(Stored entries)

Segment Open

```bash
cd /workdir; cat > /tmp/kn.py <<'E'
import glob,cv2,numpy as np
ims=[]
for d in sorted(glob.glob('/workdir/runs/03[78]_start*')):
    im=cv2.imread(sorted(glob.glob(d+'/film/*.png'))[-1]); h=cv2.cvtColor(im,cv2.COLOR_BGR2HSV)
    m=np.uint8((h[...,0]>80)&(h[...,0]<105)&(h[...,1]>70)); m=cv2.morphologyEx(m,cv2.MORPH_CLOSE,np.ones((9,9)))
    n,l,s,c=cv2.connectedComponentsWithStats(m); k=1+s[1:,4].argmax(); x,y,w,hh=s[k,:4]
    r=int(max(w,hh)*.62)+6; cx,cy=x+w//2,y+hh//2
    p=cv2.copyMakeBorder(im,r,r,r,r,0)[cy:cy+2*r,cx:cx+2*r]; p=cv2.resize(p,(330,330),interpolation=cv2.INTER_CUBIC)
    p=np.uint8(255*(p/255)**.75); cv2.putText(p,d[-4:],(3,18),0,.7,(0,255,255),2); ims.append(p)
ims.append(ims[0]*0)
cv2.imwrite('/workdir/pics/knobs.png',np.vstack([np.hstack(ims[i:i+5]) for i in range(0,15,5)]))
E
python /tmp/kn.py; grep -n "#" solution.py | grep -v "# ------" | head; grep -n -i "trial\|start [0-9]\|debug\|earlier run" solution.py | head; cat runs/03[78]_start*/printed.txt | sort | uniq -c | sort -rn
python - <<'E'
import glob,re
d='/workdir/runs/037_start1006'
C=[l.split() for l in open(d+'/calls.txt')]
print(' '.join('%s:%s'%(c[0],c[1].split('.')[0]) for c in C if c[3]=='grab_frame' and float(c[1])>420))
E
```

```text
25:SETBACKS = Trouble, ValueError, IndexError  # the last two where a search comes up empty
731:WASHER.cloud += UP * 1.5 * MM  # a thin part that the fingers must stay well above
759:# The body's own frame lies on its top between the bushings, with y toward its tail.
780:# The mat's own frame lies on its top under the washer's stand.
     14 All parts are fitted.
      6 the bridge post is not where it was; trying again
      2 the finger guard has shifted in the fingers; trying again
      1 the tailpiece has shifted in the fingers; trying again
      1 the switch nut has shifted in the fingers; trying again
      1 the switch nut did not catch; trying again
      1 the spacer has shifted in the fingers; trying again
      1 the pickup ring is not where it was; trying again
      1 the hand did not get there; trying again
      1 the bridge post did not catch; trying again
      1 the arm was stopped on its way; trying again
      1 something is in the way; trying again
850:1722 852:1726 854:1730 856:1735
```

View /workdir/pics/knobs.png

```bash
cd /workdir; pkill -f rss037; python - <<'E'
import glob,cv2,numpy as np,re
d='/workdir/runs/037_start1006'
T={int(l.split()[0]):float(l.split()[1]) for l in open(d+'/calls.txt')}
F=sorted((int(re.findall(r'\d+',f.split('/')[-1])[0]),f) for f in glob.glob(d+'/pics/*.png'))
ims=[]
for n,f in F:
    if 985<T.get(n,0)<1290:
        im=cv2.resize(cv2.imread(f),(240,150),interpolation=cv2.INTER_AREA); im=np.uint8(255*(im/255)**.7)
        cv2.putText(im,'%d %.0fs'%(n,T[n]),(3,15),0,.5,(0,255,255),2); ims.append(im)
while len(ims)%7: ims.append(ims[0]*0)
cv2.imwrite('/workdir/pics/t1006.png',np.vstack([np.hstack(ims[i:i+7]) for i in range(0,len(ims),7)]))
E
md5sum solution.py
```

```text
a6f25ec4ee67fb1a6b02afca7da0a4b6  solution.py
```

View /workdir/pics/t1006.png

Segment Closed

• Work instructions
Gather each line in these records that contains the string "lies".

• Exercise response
759:# The body's own frame lies on its top between the bushings, with y toward its tail.
780:# The mat's own frame lies on its top under the washer's stand.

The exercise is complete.